PEDRO ANTONIO GONZALEZ: EN MEMORIA.
Por
Juan Mihovilovich
(El mundo personal de Pedro Antonio González (1863-1903) se incubó
en los parajes de Coipué y de Gualleco para regresar hoy al sitio de su
gestación como un hermoso movimiento circular, cíclico y eterno)
¿Qué hace que a cien años de la partida de un hombre nos
concentremos junto a su memoria? ¿Qué causa el hecho de este encuentro?
¿La vida singular de un hombre singular? ¿Nuestra
débil o firme convicción de sabernos o creernos seres mortales?
¿Nuestra sed personal de intuir la eternidad, donde este fugaz paso terrenal
es sólo un hito, un referente, una experiencia, una escuela, en suma?
¿Qué provoca que ensalcemos la existencia de un poeta, de un artista
pleno, lúcido y atormentado? ¿Será que este individuo especial
nos señala una puerta posible de abrir, una puerta que prevé otros
mundos, que insinúa otras realidades a partir de un dolor existencial exclusivo,
pero no excluyente?
Si la vida es un continuo donde la fugacidad de lo
físico, de la investidura corporal, de la materialidad misma, cumple la
finalidad de conocer, sufrir y amar la maravilla de vivir y de vivirnos, un poeta
como Pedro Antonio González, es o surge, como un eslabón
imprescindible para preguntarnos, para interrogarnos sobre las cuestiones siempre
fundamentales que hacen de la existencia algo más que un nacer y un morir.
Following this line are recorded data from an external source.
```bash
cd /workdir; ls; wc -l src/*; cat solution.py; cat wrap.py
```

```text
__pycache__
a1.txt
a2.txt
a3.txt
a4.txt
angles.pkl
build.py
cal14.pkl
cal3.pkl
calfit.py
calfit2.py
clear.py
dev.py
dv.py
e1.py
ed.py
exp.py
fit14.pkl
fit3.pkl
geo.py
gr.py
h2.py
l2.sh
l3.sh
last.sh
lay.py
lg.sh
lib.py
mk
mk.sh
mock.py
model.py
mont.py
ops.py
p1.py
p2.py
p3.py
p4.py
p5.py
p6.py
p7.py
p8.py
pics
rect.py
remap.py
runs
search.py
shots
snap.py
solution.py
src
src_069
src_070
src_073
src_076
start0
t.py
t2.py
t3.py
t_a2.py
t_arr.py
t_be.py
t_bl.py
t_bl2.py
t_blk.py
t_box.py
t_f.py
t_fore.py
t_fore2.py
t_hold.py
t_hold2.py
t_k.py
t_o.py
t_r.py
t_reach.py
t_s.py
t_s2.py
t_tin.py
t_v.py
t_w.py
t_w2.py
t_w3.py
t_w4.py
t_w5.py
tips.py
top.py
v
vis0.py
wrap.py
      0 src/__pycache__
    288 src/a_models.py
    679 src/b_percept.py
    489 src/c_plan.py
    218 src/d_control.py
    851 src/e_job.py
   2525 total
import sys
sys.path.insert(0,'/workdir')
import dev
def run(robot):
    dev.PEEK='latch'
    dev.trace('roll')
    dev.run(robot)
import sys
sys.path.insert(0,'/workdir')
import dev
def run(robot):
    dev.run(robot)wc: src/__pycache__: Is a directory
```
Y esas preguntas -sencilla paradoja más que extraña- son las mismas
que hace cien años y las respuestas, seguramente, serán similares
o cercanas, aunque levemente mediatizadas por la historia de un presente atónito.
Porque, el recurrir de la modernidad cruel y devastadora hace que miremos la realidad
de hoy inmersos en una disyuntiva ineludible: si optamos por la velocidad inconsciente
que nos aleja cada día del arte de pensar y de sentir para transformarnos
en consumidores de imágenes, de vidas ajenas, de una ficción que
pretende incorporarnos a una civilización del número y la estadística,
del anonimato, de la pérdida definitiva de la identidad humana; o sí,
por el contrario, al borde mismo de una decadencia general seremos todavía
capaces de recuperar un paraíso, no perdido, sino apenas extraviado.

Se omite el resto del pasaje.